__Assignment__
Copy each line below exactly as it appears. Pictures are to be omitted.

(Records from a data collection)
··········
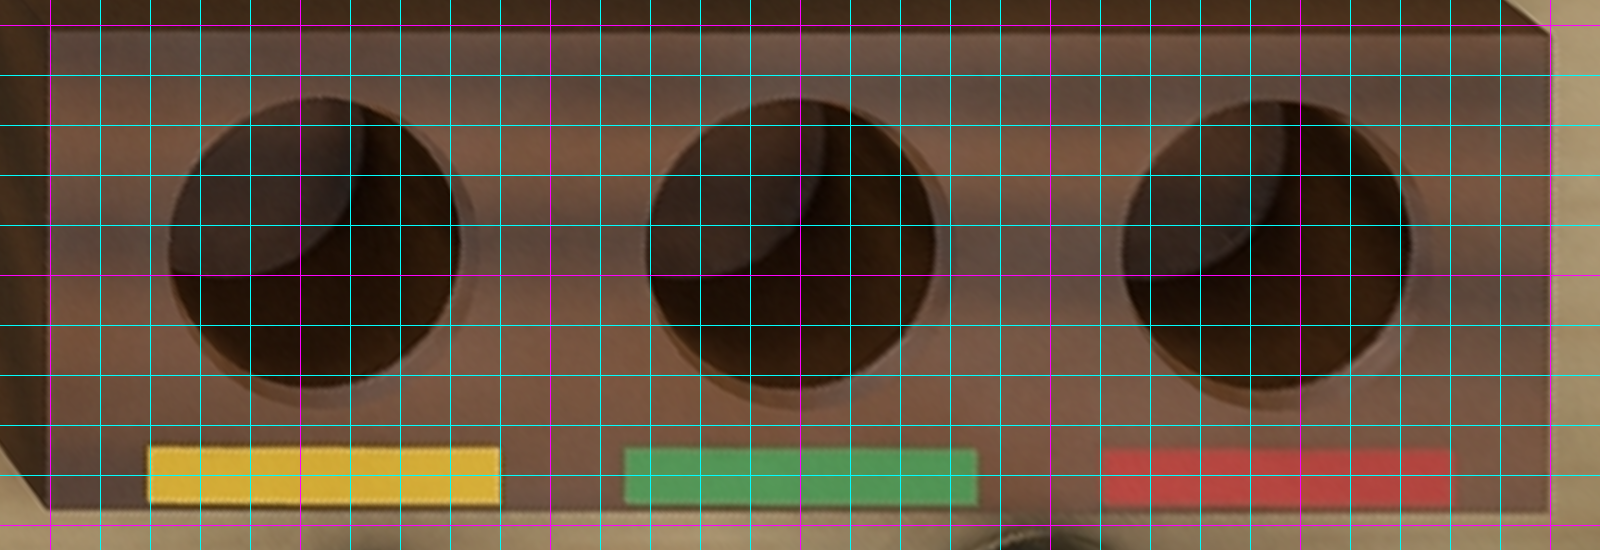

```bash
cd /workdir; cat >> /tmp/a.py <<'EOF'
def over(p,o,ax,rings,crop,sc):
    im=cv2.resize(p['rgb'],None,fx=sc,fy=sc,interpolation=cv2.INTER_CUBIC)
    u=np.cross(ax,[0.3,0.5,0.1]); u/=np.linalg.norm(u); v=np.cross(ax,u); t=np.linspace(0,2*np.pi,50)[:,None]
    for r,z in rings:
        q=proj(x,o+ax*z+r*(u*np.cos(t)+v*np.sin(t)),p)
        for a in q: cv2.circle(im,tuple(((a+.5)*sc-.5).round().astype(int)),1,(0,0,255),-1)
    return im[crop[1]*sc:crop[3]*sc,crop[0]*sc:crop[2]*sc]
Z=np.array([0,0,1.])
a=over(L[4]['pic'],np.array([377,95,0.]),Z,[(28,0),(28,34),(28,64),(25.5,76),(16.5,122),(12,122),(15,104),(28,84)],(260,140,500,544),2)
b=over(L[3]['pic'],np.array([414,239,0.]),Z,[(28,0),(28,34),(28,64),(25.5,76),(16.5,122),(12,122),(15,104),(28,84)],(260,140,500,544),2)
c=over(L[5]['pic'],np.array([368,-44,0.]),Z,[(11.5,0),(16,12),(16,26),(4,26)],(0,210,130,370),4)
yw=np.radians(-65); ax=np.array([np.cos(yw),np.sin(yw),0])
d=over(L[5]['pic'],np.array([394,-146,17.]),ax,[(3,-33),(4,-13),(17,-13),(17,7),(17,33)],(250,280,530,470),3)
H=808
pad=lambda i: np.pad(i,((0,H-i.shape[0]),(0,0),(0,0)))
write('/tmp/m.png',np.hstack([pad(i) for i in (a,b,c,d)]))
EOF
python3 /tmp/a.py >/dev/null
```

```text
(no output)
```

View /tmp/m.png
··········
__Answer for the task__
```bash
cd /workdir; cat >> /tmp/a.py <<'EOF'
def over(p,o,ax,rings,crop,sc):
    im=cv2.resize(p['rgb'],None,fx=sc,fy=sc,interpolation=cv2.INTER_CUBIC)
    u=np.cross(ax,[0.3,0.5,0.1]); u/=np.linalg.norm(u); v=np.cross(ax,u); t=np.linspace(0,2*np.pi,50)[:,None]
    for r,z in rings:
        q=proj(x,o+ax*z+r*(u*np.cos(t)+v*np.sin(t)),p)
        for a in q: cv2.circle(im,tuple(((a+.5)*sc-.5).round().astype(int)),1,(0,0,255),-1)
    return im[crop[1]*sc:crop[3]*sc,crop[0]*sc:crop[2]*sc]
Z=np.array([0,0,1.])
a=over(L[4]['pic'],np.array([377,95,0.]),Z,[(28,0),(28,34),(28,64),(25.5,76),(16.5,122),(12,122),(15,104),(28,84)],(260,140,500,544),2)
b=over(L[3]['pic'],np.array([414,239,0.]),Z,[(28,0),(28,34),(28,64),(25.5,76),(16.5,122),(12,122),(15,104),(28,84)],(260,140,500,544),2)
c=over(L[5]['pic'],np.array([368,-44,0.]),Z,[(11.5,0),(16,12),(16,26),(4,26)],(0,210,130,370),4)
yw=np.radians(-65); ax=np.array([np.cos(yw),np.sin(yw),0])
d=over(L[5]['pic'],np.array([394,-146,17.]),ax,[(3,-33),(4,-13),(17,-13),(17,7),(17,33)],(250,280,530,470),3)
H=808
pad=lambda i: np.pad(i,((0,H-i.shape[0]),(0,0),(0,0)))
write('/tmp/m.png',np.hstack([pad(i) for i in (a,b,c,d)]))
EOF
python3 /tmp/a.py >/dev/null
```

```text
(no output)
```

View /tmp/m.png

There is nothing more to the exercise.